Paul, James, Peter, & Q

Posted by Donny on July 07, 2003 at 09:46:58

In Reply to: Re: Now I'm wondering posted by Juniper on July 07, 2003 at 06:18:38:

Finally someone who's interested in all this! I've studied this with great fascination, and agree that yes there was a power struggle there. The dates I have come up with were slightly different than yours.

Q - "Quelle" or the Sayings written down almost from the beginning in a hodge-podge of Greek and Aramaic, but mostly Aramaic, given the "sing-song" quality of many of Jesus' sayings when translated back into Aramaic.

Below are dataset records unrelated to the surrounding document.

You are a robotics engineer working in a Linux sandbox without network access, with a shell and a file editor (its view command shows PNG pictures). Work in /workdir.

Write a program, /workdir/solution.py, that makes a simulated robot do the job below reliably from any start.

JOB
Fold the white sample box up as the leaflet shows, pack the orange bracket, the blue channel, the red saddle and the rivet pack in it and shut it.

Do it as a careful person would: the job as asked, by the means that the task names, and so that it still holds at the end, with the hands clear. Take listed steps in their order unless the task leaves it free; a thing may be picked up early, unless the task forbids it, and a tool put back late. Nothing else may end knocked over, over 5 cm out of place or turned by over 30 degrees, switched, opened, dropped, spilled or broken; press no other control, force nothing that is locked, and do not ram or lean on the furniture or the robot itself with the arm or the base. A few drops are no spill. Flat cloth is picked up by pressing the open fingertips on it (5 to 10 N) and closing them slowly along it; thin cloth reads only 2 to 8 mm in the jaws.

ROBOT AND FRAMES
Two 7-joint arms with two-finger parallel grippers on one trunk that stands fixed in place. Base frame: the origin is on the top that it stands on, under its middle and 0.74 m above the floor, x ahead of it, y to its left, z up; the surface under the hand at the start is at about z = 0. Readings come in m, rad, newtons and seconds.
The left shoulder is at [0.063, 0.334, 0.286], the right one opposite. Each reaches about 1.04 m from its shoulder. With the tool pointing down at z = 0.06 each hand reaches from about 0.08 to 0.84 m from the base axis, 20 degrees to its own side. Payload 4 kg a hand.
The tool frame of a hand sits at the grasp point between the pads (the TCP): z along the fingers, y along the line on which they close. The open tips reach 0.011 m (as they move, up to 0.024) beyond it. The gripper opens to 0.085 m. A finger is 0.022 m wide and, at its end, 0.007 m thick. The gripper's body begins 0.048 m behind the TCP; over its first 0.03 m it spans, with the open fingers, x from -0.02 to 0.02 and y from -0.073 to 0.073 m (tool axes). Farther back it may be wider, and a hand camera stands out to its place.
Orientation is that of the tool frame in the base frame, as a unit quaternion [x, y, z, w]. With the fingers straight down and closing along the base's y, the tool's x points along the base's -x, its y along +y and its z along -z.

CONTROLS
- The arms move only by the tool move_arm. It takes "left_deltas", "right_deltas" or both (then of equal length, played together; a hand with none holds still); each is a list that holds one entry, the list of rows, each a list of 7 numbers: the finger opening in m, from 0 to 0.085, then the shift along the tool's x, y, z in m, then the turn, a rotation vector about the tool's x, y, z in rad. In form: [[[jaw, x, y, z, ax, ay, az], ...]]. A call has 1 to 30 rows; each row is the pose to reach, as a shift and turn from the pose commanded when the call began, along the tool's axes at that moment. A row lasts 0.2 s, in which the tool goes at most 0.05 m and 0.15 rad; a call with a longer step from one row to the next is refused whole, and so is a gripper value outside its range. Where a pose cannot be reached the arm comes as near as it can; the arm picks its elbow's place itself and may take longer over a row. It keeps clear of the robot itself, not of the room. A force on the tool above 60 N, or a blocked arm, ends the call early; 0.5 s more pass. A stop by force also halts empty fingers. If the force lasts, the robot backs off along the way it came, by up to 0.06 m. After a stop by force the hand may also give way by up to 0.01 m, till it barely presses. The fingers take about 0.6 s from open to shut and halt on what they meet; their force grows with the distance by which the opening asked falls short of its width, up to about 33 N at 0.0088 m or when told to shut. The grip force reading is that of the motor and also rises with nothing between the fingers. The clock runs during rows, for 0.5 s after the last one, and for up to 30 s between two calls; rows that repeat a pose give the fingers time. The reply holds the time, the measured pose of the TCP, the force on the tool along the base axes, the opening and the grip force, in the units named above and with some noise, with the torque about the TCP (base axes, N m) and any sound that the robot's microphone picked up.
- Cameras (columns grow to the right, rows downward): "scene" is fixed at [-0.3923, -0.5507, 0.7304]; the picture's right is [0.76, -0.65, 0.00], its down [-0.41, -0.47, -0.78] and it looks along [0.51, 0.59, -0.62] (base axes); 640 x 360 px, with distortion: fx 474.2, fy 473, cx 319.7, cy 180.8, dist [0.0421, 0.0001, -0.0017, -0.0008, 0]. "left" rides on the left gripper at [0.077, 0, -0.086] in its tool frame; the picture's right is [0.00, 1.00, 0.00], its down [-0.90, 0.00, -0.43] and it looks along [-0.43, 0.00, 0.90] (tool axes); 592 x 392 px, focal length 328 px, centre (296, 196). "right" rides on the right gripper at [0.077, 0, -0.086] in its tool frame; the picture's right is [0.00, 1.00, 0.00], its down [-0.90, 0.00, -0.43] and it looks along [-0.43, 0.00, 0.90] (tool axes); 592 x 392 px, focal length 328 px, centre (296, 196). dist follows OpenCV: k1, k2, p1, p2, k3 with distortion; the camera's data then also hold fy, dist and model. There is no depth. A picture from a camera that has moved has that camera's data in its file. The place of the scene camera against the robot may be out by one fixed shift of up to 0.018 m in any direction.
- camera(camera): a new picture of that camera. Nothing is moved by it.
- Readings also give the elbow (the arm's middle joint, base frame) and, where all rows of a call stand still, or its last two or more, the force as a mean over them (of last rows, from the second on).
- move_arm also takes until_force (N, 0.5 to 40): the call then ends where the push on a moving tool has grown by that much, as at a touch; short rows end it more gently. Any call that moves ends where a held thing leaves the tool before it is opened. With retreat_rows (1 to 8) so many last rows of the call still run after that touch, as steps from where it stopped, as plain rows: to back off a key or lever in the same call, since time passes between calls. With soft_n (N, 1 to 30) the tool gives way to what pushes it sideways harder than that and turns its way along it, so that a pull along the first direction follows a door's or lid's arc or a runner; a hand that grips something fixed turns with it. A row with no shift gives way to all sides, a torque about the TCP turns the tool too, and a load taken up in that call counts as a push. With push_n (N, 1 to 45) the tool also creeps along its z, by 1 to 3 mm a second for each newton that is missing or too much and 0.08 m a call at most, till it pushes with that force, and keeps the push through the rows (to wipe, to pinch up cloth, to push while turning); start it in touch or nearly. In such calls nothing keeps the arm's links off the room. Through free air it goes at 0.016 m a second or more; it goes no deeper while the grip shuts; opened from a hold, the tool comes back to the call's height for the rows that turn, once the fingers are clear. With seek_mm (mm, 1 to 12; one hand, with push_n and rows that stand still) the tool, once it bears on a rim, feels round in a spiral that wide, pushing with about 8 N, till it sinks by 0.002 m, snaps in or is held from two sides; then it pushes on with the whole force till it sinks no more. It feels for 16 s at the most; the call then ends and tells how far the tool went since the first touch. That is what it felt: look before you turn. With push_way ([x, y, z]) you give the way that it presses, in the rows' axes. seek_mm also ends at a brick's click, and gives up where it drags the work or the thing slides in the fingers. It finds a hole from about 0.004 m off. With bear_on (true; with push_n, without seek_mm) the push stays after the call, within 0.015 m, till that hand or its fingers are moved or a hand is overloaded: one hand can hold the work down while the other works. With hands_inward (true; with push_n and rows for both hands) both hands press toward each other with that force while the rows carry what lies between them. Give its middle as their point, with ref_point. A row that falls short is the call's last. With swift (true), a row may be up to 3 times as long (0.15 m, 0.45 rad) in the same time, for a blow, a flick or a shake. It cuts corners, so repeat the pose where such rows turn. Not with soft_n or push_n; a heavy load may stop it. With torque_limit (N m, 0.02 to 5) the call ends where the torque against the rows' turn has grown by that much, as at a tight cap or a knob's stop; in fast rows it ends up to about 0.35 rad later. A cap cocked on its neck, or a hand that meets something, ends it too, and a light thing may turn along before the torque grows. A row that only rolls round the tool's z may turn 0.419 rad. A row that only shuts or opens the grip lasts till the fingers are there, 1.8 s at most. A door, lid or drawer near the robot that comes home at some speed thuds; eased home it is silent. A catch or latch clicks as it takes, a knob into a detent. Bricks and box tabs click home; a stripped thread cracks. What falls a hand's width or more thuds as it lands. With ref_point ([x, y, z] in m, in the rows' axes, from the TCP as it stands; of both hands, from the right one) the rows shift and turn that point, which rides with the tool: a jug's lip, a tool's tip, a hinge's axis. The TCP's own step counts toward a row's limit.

Matthew - written down about 53 AD as the apostles were going out to the 6 million Jews of the diaspora in the Roman Empire. Aimed directly at the Greek-speaking Jews, hence it was full of fullfilled OT prophecies.

Mark - written about 57 AD by John Mark (Barnabas' newphew) under the tutelage of Peter. BAsically the outline of Matthew condensed and stripped of allthe Hebrew-isms, and with additional action, description etc added by one like Peter who was a direct eyewitness.

Luke - Says in his preface that "many" have tried to write a gospel, but he wanted to do a thoroughly researched one. HE was a Greek from Macedonia, and it is theorized that his gospel was researched whenhe went back to Judea with Paul,and written under Paul's influnece. Since the Acts is part 2 in a companion volume and was written about 61 AD, that would put the gospel of Luke about 60 AD.

Paul's letters had mostly all been written by that time (60-61 AD) and the difference in the early acceptance of various epistles between Rome and Alexandria, Egypt, seems to indicate strongly that Paul's letters as a unified corpus had been gathered into one book by about 60 AD -- possibly because it looked like Paul might die in prison, so Luke or someone wanted to preserve his works.

There are indications that Hebrews, 1&2 Peter and James were all written by 63 AD at latest. Thus the only remaining letters to be written were the Gospel of John about 90 AD, his 3 little epistles and Revelation by 95 AD when he returned from exile on Patmos.

Now about Q: I do think that Matthew tapped into it heavily and that Luke also did whenhe returned to Judea/Jerusalem to researchhis Gospel. John also quotes long, long sections of talks and prayers verbatim so unless he had a total recall memory (unlikely) he too had a copy of Q up in Ephesus.

I have some thoughts about why Q was not preserved, and think that many of the pithy sayings in Paul's epistles may be Q-isms. You've heard of Papias, a disciple of John, haven't you? He wrote Five huge books gathering up the Sayings of Jesus, but his books were lost over the centuries.